Massimo Carlotto – At the End of a Dull Day
April 15, 2014
This is the second book in a month that I’ve read where the violence has made me wince. But, like in Pierre LeMaitre’s Irene, the level of violence in At the End of a Dull Day seems proportionate to the setting and the oeuvre within which Massimo Carlotto writes.
Georgio Pellogrino, a protagnist in an earlier Carlotto novel, is leading a relatively straight existence running a popular restaurant in the Veneto area of Italy. Frequented by politicians and other members of polite Italian society, the restaurant comes under threat when Pelligrino discovers that a popular politician with Ministerial ambitions has lost two million of Pellegrino’s Euros in a Ponzi style scheme. He swears revenge and discovers a lost appetite for violence and killing.

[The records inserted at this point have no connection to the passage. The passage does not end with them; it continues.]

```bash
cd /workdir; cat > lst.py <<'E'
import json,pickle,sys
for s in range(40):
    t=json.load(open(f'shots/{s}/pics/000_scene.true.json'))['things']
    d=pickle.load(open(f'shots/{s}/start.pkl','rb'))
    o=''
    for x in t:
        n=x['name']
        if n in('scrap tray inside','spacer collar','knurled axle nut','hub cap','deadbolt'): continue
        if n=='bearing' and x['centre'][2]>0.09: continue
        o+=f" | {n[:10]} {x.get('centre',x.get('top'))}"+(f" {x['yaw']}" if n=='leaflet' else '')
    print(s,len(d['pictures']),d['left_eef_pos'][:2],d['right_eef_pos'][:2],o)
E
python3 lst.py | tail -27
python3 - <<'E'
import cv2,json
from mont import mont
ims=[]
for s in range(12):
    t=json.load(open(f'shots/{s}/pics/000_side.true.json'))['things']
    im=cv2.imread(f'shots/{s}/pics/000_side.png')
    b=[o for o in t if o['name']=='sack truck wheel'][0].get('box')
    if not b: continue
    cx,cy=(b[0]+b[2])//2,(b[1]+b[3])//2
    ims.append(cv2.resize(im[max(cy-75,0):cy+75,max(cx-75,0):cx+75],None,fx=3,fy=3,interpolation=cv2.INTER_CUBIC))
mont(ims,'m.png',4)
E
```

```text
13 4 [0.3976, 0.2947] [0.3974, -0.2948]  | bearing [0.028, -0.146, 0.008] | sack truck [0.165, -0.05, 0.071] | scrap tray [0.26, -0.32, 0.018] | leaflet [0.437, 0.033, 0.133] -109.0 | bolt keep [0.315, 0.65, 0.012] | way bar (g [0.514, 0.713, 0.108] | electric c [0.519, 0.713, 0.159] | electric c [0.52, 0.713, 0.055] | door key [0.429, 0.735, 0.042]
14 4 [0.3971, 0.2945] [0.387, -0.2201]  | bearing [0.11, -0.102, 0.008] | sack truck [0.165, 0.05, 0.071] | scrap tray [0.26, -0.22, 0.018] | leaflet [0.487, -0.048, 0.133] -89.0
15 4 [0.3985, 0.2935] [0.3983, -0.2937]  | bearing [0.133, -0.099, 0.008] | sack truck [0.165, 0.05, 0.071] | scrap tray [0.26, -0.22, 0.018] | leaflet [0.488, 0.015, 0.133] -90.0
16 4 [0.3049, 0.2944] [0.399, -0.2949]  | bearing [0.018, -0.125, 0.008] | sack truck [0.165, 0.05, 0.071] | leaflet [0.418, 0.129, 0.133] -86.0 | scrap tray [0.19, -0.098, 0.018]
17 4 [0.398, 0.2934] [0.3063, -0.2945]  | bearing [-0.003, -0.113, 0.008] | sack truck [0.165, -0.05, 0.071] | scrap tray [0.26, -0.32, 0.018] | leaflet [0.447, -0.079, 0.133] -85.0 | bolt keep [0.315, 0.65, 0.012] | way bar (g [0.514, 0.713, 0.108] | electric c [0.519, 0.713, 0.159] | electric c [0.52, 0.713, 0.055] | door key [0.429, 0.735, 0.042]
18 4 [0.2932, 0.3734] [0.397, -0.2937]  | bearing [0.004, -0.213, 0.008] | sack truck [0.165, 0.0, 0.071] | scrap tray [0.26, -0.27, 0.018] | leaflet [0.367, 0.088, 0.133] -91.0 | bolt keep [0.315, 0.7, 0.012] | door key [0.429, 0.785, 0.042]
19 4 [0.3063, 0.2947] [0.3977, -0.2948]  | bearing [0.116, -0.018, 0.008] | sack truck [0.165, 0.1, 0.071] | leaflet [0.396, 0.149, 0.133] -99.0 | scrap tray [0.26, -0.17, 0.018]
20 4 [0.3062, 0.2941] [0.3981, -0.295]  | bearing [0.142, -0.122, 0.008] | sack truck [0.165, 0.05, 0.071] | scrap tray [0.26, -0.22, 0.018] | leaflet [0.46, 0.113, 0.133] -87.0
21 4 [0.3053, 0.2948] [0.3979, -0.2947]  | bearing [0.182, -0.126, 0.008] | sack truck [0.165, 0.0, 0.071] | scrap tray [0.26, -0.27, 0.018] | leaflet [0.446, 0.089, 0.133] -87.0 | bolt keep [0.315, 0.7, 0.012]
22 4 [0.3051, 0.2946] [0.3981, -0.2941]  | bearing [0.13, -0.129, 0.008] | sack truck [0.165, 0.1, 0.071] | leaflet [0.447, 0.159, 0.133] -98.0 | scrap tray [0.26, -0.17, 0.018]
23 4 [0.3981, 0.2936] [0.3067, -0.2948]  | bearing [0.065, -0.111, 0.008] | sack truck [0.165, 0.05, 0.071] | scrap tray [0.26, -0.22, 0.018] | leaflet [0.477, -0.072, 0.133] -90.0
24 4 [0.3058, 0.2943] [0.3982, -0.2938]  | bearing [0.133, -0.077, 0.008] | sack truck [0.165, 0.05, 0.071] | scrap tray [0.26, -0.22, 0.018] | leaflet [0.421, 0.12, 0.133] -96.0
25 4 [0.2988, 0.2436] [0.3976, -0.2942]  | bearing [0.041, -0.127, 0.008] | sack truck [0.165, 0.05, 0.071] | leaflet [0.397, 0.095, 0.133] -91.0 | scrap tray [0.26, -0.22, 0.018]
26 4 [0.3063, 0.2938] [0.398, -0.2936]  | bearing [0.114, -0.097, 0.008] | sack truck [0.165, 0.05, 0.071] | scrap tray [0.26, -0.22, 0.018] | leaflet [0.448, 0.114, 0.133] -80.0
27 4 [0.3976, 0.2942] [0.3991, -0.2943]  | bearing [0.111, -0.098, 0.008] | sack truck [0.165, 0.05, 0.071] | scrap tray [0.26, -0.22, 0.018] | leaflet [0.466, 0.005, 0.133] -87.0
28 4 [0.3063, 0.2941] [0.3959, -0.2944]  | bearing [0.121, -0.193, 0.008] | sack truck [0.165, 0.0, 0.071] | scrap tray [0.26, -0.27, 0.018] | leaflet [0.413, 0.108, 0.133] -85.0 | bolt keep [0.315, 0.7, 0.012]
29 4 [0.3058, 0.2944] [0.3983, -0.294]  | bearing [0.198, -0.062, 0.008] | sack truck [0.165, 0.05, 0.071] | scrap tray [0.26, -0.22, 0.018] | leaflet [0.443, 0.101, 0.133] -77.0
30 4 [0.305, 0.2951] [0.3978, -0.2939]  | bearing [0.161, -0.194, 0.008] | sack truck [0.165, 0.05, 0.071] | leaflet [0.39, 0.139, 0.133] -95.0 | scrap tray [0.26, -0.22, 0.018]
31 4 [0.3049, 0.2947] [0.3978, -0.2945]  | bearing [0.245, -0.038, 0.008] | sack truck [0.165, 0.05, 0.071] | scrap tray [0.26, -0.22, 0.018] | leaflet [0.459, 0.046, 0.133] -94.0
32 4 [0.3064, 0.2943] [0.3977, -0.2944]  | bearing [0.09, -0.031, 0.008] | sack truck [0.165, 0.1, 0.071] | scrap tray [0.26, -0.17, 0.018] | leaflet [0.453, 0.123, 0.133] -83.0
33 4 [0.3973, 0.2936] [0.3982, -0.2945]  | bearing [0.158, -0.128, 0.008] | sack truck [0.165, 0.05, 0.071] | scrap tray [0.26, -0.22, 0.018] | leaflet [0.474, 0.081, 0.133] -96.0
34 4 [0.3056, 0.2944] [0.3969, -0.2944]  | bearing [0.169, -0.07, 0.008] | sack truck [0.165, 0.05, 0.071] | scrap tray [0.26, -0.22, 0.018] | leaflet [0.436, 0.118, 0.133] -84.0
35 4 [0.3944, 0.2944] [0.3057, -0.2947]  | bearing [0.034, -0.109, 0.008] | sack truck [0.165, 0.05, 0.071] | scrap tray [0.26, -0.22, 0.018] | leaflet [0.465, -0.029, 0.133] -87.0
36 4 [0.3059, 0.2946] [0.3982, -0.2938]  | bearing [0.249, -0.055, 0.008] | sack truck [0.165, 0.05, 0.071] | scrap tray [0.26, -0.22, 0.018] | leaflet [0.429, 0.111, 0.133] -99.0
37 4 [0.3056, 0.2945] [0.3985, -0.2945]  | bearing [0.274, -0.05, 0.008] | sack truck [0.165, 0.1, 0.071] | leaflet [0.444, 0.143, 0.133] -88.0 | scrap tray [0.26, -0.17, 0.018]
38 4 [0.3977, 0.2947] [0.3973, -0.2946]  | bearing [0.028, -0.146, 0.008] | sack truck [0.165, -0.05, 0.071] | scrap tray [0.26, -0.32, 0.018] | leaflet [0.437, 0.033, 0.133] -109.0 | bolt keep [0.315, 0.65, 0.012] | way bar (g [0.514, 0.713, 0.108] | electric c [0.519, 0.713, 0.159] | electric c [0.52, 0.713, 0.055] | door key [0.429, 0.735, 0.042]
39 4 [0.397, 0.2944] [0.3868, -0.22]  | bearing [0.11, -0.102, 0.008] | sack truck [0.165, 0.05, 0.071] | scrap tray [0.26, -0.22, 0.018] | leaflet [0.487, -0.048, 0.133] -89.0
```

Although, at 192 pages, this is a relatively short book, the narrative is densely packed in terms of both plot and characterisation. Pelligrino is an anti-hero of the traditional kind. His capacity for violence, especially towards women, is shocking but there’s a world weariness to him too. As readers we’re both shocked by the contempt with which he treats the women in his life and he absurd justifications he makes for doing so.
I found the narrative to be completely compelling and read it in virtually one sitting. In many ways this isn’t the style of book I normally read but I could only sit back and enjoy the stark brutality of Carlotto’s writing.
Thanks to Europa Editions for my review copy.